My daughter is good at the most part. She has never had meltdowns in public. If she wants somethign if I can afford it I will get it for her if I can't she don't throw a fit. It does irk me though when  I hear kids disrespecting their parent(s). A child should respect their parents no matter what.  I do agree that some kids are way out of control these days. 

GaleJ
by Silver Member on May. 1, 2012 at 11:14 AM

...no children are not small adults...BUT THEY ARE SMALL PEOPLE! In my opinion they deserve every respect I give to everyone regardless of their age and then some. And I believe that, being children, they deserve to be treated with gentle love that understands that they are not adults and should not be expected to have all the self-control that growing up, learning and maturity will one day give them. So if they aren't always at their best I try to understand and cut them and their parents some slack, you have no idea what their day, let alone their life, may be like and so shouldn't judge. There is a reason that humans have such a long childhood, it is because it takes that much time to properly guide a child to responsible adulthood.
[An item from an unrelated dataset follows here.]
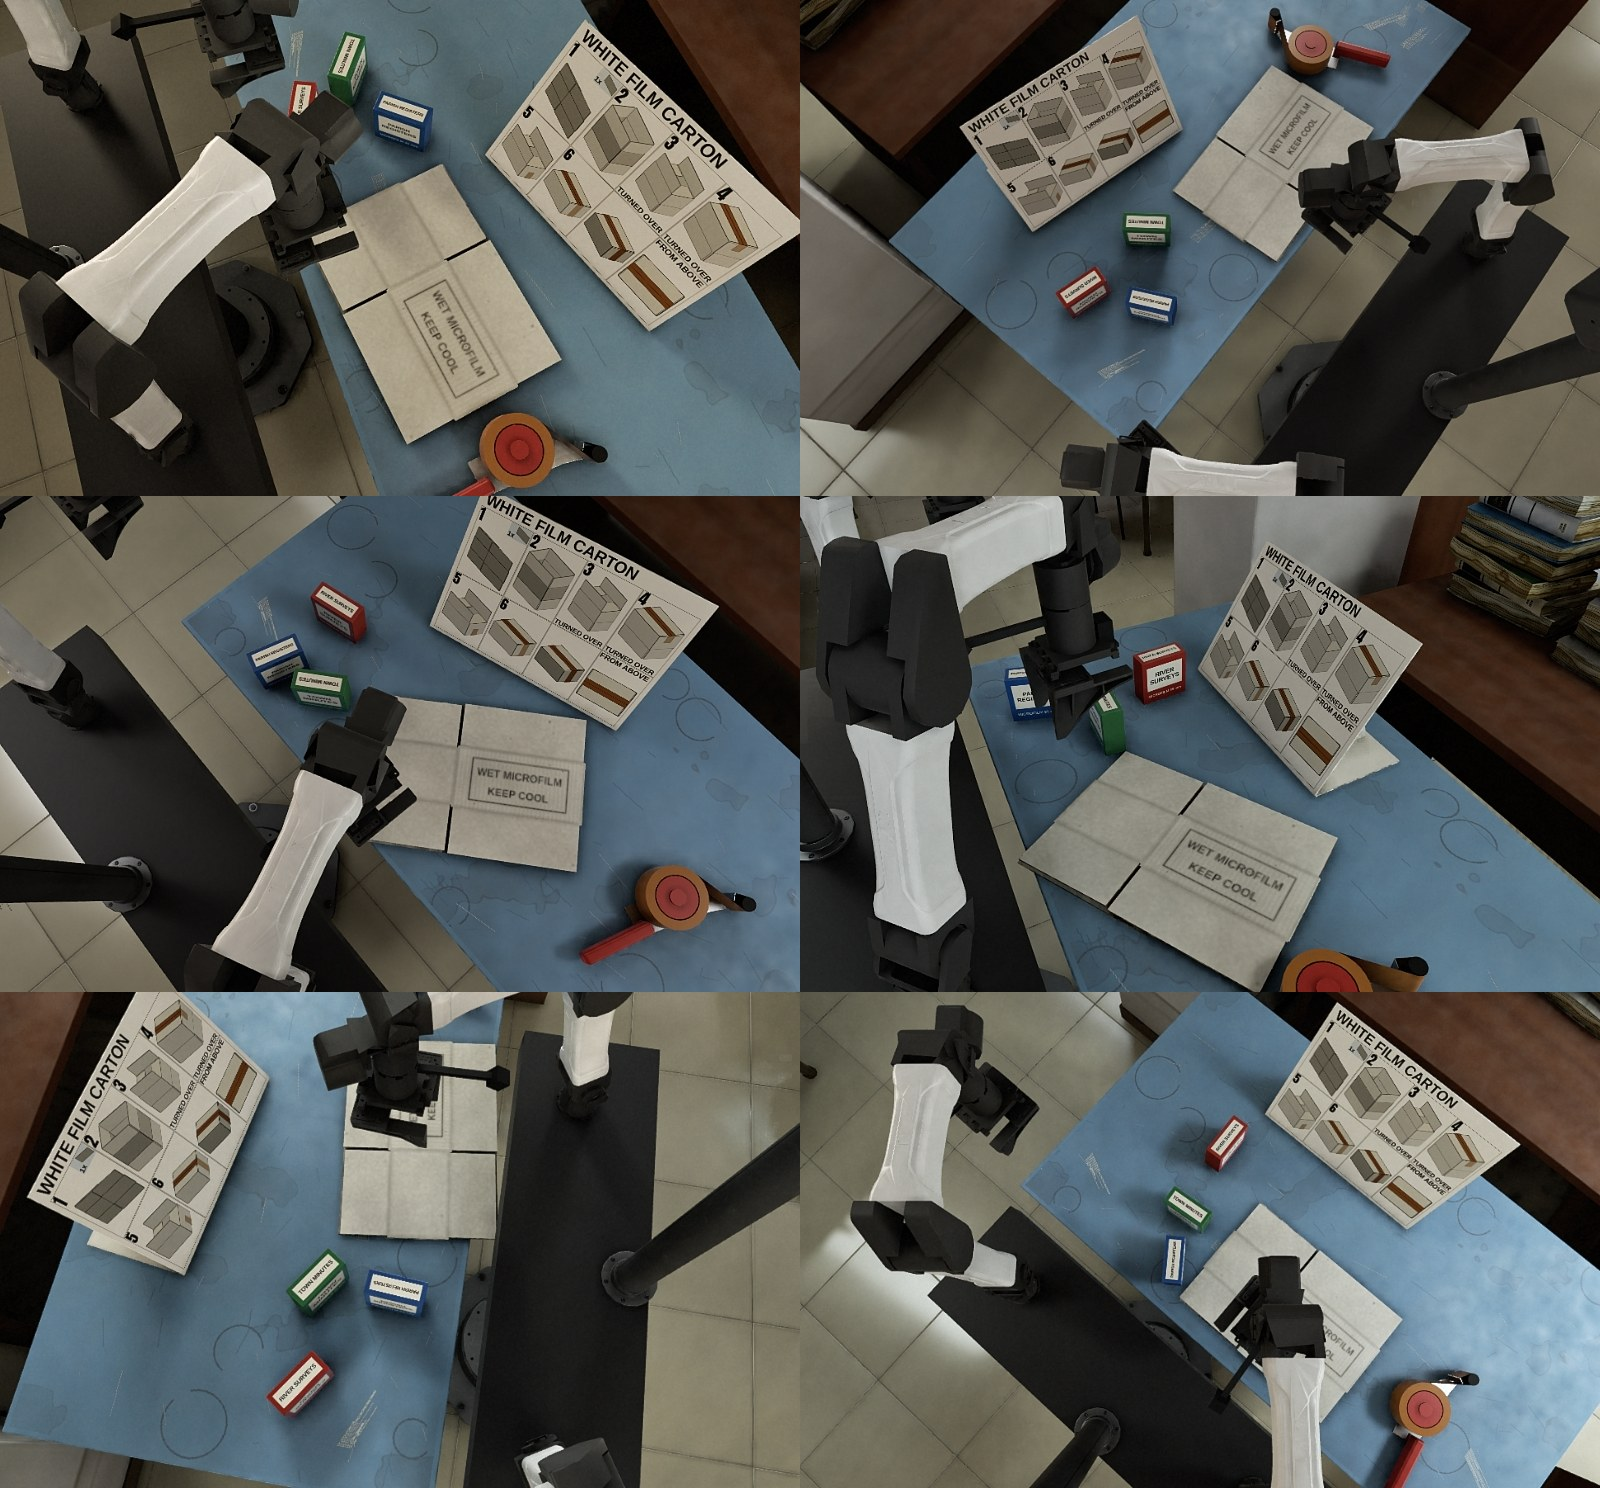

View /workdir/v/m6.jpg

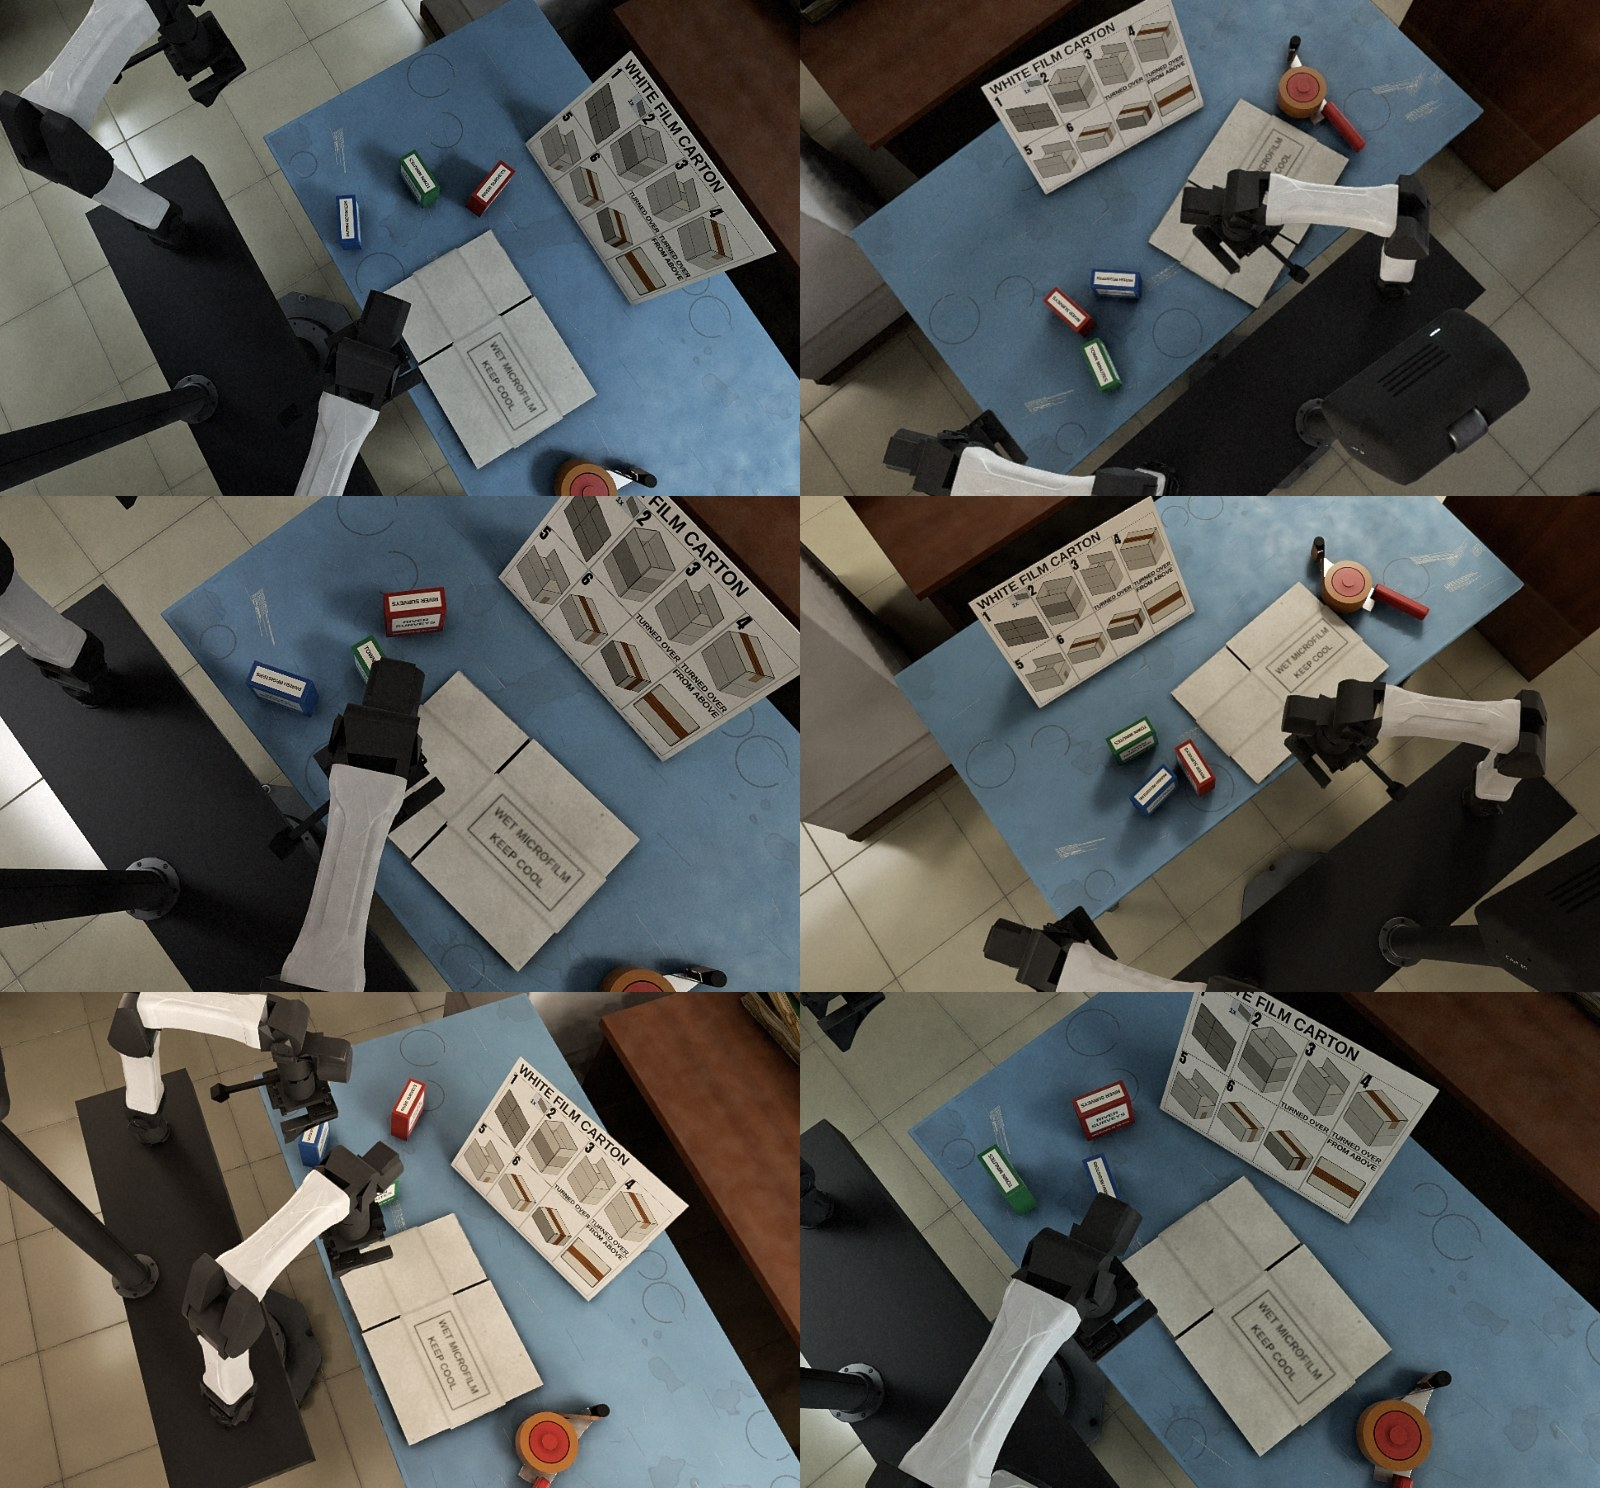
Unless you've never been cranky or sleepy or hungry and then been dragged out to run errands anyway because Mommy or Daddy have to do them, then maybe you just aren't very empathetic to how it must feel to do everything that adults ask without understanding your needs.

deadlights86
by on May. 1, 2012 at 11:15 AM
1 mom liked this
I think my kids are brats but they are pretty well behaved when they want to be.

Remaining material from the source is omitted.